The Produce for Better Health Foundation (PBH) reported in its “State of the Plate: America’s Fruit and Vegetable Consumption Trends” that Americans continue on a 15-year decline in the consumption of fruits and vegetables. The report shows that fruit and vegetable consumption has declined nearly 10%, and that Americans are eating produce just once each day. The news is troubling given the breadth of research that supports the diet and health benefits of consuming a variety of fruit and vegetables in recommended amounts. Additionally, juice consumption declined 8% over the past five years.

Leading the charge in this downward trend is a decrease in the frequency of vegetable and 100% fruit juice eating occasions — down 16% and 15%, respectively, since 2004. Nearly one quarter of Americans did not eat any fruit over the course of the week. Although the amount of fruit (not including juice) consumed at each occasion rose, it was not enough to stem overall declines.
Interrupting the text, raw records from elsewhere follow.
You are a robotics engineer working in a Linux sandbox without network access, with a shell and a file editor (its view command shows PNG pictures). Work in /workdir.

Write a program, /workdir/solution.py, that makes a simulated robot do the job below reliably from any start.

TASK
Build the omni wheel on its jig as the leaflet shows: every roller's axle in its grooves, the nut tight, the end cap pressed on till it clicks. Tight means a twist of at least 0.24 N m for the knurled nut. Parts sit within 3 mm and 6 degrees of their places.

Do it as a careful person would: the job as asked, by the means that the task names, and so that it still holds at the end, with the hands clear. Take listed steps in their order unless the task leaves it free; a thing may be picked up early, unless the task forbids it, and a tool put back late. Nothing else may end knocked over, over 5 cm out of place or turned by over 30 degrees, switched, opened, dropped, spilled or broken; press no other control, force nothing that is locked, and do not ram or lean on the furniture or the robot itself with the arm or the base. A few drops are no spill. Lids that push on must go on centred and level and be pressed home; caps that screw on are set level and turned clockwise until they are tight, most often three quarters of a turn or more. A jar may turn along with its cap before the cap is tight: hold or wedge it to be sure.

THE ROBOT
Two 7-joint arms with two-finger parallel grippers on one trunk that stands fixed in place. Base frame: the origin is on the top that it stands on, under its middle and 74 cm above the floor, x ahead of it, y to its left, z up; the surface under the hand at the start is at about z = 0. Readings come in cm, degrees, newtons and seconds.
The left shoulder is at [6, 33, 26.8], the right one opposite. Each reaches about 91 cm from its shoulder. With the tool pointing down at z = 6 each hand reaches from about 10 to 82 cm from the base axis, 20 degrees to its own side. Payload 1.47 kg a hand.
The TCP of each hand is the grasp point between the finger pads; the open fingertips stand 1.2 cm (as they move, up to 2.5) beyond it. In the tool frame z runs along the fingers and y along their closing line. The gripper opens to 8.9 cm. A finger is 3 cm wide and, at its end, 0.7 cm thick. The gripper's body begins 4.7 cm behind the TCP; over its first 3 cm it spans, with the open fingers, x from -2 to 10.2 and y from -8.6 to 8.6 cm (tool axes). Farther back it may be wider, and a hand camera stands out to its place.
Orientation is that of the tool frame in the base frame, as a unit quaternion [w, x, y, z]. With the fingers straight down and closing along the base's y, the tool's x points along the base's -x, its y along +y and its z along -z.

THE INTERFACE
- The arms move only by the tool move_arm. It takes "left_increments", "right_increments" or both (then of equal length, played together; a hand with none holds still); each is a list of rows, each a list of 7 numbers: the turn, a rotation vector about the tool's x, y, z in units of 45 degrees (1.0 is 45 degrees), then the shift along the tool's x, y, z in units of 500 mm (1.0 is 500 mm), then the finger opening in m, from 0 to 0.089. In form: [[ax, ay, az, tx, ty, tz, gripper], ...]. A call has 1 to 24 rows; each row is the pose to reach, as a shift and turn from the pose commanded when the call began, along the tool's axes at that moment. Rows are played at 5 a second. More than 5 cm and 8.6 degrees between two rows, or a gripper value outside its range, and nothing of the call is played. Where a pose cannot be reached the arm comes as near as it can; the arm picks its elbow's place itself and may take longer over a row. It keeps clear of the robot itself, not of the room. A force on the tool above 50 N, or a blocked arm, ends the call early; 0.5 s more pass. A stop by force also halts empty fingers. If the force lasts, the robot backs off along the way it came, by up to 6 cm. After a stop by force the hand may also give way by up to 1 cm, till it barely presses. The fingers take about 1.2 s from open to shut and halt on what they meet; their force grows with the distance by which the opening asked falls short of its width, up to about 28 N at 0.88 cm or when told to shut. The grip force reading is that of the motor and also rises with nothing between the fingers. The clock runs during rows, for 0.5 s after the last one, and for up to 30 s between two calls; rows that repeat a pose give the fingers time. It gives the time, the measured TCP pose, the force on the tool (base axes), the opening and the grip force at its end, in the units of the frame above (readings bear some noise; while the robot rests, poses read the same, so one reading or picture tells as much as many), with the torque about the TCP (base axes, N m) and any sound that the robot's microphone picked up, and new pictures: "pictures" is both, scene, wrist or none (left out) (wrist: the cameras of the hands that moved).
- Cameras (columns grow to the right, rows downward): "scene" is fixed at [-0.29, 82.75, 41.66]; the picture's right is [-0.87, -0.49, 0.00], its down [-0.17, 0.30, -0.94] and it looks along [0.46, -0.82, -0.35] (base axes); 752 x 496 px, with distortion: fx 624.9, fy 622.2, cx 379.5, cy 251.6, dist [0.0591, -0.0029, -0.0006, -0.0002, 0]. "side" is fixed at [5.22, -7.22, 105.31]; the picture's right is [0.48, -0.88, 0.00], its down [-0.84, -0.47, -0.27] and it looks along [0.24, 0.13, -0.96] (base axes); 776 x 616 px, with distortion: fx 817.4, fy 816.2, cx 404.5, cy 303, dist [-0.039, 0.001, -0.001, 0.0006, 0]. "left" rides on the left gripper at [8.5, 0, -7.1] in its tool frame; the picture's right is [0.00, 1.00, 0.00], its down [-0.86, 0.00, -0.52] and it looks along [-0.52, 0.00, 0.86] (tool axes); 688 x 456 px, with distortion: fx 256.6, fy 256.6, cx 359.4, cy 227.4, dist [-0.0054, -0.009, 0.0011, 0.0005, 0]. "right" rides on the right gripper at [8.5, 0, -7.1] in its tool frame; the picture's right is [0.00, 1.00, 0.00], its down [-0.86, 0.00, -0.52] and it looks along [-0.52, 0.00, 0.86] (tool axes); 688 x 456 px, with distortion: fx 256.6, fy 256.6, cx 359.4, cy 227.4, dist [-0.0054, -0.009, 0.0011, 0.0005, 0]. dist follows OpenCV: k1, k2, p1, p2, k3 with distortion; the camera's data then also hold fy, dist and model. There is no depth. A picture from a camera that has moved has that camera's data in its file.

Declining juice consumption is occurring in all age groups. Overall, declines in consumption of fruits and vegetables were highest for older millennials.

“Our own research on OJ, using a nationally representative sample of Americans, is similar to PBH’s data in that we showed significant decreases in 100% juice intake and some increases in whole fruit intake in certain age groups over time,” said Gail Rampersaud, a registered dietitian nutritionist with the Florida Department of Citrus. “Additionally, our data show an overall decrease in vitamin C intake over that time period, so obviously the loss of vitamin C from juice, particularly OJ, is not being replaced by whole fruit or other foods.”

Some other trends noted in the PBH report were that oranges were the fourth highest fruit consumed based on number of eating occasions, and that citrus ranked as the fourth highest fruit consumed by volume.  Orange juice continues to be the most popular juice consumed but, after fruit/vegetable juice blends, also has one of the highest consumption declines over the past five years. Grapefruit juice and orange juice ranked as the top two juices consumed by volume.

PBH’s most recent research was conducted prior to COVID-19 and included more than 15,000 respondents.